Conversely, one could argue that with one or few payers providing insurance, Americans may be subject to whatever that payer decides it will fund for its customers, just like now. However, the checks and balances provided by elected representatives in the United States government should theoretically be better suited to provide what many consider to be a human right to its people than a for-profit company. Especially with the idea of an Obamacare repeal looming overhead, without mandates to insure everyone, a company has no incentive to insure a patient they know will be more expensive, but who arguably needs access to health care more than healthier non-users these companies see as profit-boosters.

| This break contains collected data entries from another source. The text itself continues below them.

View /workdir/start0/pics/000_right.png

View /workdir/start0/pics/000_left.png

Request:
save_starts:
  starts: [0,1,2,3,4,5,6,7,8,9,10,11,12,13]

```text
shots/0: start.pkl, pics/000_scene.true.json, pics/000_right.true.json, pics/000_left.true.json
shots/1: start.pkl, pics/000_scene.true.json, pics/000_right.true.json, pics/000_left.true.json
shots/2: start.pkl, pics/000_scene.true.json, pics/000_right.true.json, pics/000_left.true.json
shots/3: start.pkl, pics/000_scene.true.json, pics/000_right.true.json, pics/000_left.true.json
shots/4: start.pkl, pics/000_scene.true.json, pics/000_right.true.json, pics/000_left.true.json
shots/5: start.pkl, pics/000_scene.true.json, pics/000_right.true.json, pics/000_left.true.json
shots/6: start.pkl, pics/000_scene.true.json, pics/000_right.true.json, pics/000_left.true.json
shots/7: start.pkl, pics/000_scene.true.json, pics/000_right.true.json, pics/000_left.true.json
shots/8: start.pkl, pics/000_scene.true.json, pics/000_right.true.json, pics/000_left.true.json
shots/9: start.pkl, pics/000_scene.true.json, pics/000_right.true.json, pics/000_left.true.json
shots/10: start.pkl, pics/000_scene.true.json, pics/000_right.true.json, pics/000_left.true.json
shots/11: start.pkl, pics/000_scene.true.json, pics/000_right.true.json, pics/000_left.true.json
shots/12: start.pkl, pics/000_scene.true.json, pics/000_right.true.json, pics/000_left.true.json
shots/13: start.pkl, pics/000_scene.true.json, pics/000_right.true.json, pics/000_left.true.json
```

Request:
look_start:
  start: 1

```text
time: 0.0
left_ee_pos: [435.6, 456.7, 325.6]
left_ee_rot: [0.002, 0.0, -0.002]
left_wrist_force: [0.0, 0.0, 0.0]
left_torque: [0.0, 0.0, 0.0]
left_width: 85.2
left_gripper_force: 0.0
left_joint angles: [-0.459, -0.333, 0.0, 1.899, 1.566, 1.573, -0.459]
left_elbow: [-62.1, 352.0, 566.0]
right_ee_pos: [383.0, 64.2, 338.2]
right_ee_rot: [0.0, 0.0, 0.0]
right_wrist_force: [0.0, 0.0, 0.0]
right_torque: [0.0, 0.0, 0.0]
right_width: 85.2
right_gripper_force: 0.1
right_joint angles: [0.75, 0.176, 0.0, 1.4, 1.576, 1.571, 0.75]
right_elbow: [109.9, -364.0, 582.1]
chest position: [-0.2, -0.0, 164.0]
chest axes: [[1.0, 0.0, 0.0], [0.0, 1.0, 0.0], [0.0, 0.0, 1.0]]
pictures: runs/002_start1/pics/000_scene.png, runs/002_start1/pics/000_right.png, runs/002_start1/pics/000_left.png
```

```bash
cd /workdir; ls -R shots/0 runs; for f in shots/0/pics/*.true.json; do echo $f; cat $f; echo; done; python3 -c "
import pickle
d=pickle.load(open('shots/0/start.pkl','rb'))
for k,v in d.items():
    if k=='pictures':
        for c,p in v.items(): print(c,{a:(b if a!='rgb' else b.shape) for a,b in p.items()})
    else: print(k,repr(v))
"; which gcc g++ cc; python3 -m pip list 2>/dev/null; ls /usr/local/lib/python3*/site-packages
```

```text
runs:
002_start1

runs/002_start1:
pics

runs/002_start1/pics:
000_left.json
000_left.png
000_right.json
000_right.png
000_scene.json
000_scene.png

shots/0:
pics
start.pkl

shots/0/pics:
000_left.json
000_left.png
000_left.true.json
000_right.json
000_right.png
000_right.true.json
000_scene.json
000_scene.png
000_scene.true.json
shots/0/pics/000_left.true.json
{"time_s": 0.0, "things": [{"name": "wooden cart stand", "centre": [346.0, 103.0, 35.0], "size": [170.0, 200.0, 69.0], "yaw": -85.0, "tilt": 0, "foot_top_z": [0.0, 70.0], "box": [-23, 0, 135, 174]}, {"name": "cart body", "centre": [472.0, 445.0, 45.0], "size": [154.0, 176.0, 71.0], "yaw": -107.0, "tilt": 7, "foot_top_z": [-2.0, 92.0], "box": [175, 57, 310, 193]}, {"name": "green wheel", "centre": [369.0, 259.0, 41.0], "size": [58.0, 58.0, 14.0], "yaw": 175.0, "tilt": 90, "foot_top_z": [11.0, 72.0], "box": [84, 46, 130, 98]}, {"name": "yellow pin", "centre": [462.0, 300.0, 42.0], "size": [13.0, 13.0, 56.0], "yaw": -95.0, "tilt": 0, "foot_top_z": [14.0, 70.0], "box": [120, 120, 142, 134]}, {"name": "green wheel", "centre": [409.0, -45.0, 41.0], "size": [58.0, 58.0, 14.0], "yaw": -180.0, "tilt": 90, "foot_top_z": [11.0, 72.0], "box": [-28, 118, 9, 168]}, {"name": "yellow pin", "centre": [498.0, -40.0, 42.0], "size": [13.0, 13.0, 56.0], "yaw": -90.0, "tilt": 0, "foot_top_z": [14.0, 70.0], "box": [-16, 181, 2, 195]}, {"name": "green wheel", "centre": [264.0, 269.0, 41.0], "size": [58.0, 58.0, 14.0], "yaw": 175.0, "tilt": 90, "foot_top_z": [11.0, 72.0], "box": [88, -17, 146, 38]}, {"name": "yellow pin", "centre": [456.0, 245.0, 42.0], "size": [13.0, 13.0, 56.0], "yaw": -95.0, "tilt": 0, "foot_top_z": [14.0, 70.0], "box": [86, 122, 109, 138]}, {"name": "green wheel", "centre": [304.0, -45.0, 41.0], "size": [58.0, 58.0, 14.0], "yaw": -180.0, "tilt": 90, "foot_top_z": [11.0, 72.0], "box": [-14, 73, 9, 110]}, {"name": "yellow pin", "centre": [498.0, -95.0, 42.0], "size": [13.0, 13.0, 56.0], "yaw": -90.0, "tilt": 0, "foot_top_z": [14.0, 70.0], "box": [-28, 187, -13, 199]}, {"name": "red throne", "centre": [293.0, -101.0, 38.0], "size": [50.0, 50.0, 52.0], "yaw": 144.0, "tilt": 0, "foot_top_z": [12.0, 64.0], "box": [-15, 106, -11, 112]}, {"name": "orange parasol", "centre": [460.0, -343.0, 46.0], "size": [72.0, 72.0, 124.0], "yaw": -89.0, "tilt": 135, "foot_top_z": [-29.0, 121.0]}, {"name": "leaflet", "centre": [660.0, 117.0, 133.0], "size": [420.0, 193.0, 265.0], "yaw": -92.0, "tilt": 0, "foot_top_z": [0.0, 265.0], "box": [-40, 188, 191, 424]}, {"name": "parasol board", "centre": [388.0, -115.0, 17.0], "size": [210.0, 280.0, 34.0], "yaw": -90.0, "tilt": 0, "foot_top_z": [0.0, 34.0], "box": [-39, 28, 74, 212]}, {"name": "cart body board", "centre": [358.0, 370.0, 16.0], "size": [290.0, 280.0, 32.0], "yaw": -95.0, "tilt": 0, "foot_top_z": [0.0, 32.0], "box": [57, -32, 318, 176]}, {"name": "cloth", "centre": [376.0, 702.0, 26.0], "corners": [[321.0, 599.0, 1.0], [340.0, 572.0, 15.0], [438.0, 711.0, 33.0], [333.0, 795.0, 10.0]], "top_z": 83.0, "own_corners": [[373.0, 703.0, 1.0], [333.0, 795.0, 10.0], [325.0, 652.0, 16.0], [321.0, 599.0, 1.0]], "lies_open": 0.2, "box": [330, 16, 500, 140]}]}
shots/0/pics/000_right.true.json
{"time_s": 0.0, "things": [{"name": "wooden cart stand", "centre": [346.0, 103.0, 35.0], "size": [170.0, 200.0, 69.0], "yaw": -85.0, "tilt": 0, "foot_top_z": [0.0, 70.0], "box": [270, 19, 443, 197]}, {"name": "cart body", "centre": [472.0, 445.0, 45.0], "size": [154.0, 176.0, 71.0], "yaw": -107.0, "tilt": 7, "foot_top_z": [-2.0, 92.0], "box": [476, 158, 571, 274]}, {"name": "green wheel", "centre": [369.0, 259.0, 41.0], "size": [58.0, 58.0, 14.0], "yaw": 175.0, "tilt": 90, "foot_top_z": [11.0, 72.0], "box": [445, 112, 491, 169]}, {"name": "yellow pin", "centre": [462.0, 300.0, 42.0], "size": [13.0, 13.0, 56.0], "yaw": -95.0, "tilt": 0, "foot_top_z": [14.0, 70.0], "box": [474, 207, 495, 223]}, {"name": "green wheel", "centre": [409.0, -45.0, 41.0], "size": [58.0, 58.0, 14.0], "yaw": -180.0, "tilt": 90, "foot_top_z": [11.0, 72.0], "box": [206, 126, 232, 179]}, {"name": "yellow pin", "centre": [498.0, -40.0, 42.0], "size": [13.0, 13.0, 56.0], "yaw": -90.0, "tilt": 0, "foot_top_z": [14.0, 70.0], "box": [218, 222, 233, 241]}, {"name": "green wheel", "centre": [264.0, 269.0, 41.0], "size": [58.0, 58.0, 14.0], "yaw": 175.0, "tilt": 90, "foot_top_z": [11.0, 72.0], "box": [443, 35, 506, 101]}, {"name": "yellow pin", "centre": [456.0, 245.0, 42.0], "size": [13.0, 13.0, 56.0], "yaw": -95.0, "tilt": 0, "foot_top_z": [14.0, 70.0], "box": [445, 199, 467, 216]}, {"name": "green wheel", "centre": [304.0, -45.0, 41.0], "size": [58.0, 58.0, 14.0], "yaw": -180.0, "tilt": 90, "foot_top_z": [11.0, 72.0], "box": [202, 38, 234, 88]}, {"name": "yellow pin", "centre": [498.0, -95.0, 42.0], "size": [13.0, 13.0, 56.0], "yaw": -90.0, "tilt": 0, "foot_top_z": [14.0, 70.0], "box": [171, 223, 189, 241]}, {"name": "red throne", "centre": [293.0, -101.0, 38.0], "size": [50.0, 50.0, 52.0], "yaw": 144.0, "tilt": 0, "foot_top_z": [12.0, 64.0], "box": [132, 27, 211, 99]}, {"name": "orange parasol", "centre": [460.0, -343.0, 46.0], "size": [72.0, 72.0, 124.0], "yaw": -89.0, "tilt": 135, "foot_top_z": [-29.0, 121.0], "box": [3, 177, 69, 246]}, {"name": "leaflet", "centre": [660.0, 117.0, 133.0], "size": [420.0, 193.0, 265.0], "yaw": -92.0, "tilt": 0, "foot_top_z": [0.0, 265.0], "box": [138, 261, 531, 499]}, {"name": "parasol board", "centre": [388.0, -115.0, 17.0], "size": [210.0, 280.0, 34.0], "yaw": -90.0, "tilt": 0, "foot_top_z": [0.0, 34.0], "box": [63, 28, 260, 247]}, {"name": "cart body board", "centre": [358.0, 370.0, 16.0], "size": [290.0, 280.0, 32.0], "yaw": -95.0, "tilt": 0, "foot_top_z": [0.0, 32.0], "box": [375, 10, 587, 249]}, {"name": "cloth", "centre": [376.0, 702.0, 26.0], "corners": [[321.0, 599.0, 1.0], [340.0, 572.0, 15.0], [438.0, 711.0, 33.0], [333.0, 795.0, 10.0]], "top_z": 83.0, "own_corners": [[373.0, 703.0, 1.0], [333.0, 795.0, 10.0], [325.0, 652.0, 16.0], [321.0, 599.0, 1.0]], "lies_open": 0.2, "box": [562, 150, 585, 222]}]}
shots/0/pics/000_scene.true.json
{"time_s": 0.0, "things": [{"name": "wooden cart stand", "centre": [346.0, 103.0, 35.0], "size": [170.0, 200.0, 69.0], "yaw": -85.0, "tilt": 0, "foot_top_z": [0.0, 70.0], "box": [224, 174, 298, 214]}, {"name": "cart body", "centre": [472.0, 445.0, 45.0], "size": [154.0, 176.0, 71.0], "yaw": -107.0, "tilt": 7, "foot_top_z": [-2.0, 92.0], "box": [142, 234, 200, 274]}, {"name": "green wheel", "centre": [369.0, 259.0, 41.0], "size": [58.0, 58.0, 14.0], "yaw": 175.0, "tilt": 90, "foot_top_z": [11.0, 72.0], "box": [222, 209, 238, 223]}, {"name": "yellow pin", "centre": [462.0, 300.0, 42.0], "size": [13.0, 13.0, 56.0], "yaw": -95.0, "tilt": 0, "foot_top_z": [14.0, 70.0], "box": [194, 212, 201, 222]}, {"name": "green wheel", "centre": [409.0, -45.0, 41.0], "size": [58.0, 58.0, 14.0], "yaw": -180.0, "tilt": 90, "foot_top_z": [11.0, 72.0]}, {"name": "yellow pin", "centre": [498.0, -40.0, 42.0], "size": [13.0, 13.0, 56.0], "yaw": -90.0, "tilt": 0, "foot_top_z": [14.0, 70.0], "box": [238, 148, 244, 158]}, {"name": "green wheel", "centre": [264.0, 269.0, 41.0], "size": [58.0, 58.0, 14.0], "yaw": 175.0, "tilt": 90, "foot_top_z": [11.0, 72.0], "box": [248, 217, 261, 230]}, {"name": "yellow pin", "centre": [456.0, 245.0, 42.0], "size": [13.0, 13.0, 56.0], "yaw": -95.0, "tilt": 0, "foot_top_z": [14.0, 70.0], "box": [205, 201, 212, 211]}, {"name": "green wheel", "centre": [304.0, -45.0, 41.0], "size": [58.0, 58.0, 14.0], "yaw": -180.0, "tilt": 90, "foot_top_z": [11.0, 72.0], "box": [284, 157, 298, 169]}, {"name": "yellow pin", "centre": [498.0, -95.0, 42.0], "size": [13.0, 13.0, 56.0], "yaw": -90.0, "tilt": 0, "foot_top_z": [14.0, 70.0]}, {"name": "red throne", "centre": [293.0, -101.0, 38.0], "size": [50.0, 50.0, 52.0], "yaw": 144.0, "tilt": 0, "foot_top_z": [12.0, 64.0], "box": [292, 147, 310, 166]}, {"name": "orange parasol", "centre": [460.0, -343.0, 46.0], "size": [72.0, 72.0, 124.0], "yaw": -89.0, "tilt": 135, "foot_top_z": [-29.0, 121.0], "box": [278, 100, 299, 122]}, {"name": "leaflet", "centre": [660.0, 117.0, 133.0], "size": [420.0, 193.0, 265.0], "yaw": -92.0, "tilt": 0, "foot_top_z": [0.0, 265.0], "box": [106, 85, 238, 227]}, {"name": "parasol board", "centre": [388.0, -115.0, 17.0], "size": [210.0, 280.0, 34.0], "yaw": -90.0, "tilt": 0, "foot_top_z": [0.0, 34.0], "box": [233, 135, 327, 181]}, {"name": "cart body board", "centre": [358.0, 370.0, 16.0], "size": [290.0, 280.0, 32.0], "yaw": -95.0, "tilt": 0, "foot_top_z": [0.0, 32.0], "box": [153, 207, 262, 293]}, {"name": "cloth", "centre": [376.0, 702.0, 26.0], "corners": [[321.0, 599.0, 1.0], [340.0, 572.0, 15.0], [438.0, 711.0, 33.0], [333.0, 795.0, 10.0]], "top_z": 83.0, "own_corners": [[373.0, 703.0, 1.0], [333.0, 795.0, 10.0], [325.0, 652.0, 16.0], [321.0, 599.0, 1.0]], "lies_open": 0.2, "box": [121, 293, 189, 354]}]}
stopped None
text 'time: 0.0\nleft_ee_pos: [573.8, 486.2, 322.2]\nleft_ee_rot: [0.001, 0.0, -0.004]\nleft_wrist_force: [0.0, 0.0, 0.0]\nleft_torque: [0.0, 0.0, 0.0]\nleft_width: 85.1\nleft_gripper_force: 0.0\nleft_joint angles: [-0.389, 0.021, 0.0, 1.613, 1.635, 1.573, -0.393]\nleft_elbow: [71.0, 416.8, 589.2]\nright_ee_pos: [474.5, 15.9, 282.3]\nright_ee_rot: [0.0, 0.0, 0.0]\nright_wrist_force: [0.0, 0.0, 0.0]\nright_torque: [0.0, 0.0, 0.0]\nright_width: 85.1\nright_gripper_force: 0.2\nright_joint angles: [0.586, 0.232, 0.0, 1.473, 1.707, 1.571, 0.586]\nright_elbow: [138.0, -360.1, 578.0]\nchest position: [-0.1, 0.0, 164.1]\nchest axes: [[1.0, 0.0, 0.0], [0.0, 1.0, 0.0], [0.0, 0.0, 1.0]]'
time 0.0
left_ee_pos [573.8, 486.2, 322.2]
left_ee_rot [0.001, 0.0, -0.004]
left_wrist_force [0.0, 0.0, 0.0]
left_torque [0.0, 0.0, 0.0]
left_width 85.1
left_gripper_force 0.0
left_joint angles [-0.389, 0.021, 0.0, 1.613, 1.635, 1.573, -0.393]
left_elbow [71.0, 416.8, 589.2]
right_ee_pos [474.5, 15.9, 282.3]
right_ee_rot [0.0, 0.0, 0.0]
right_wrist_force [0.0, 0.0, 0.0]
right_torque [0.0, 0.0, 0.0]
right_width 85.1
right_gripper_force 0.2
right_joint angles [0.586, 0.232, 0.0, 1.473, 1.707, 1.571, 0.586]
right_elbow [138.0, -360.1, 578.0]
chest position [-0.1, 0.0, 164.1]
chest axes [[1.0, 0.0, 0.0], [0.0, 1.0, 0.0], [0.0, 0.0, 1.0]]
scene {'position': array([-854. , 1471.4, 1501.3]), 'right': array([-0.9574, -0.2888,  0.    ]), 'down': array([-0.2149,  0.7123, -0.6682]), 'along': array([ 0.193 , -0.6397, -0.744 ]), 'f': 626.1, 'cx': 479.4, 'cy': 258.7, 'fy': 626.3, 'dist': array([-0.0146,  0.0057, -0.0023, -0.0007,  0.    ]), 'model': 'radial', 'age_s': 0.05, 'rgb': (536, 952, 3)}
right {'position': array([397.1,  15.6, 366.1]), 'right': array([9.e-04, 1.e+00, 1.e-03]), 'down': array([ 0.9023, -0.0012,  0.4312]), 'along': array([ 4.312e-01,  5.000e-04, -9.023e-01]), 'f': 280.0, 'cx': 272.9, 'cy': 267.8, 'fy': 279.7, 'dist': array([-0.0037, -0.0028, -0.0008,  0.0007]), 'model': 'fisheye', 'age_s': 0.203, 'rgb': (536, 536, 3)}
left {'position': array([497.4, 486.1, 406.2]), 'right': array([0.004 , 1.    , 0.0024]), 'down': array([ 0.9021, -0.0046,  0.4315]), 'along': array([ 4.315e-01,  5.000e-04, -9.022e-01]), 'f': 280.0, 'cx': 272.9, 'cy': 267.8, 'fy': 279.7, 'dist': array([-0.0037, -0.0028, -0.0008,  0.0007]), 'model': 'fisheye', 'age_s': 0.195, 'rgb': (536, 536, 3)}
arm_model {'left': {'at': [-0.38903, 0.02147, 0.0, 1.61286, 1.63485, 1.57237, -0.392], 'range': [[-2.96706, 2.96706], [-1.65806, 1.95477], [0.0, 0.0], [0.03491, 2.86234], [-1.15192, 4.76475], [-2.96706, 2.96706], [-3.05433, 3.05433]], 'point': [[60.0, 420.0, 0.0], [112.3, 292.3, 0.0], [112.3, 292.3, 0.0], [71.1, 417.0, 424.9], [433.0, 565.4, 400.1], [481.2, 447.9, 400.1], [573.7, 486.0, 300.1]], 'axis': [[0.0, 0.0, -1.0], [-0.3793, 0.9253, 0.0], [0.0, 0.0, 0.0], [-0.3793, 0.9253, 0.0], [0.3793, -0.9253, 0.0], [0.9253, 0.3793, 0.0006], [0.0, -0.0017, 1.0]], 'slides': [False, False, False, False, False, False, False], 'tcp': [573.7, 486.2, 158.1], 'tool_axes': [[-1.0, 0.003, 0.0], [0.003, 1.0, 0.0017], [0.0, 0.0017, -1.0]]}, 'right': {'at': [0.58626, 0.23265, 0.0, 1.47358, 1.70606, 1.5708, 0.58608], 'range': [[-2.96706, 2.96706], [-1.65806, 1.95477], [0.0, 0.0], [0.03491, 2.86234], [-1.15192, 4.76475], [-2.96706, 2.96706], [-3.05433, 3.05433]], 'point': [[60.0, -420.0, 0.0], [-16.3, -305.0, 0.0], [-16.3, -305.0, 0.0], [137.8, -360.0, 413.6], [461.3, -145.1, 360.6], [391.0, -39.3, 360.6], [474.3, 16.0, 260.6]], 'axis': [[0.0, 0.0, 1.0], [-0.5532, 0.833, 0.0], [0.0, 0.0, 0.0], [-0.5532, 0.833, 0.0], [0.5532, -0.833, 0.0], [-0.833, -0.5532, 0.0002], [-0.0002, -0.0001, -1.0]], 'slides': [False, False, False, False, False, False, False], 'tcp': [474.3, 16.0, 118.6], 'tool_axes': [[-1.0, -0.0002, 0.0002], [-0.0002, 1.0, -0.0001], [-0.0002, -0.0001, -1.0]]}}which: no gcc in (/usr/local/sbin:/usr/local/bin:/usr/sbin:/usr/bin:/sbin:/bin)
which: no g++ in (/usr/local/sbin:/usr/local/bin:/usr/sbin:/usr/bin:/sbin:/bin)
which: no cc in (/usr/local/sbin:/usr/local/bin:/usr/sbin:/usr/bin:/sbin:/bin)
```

By eliminating the middlemen of private insurance companies, we could actually redirect profits toward making health care cheaper for Americans and reduce our debt caused by health care spending. Although not always evident in President Trump’s statements, I would like to think our nation’s leadership has more of a moral obligation to care for our country’s people than a for-profit company.

An expanded government option made available to every American would certainly keep the private industry in check. Instead of competing to maximize profits at the expense of patients, such a government option would likely reset what the private sector is competing for. If health care outcomes are starting to be considered in the reimbursement of providers, those permitting access to care should take responsibility by increasing eligibility and access to insurance.

After all, when you are in the business of helping people, whether you are a doctor or an insurance executive, it is imperative to have the same moral obligation to “do no harm,” as the Hippocratic Oath states.

Mark P. Abrams is a cardiology fellow.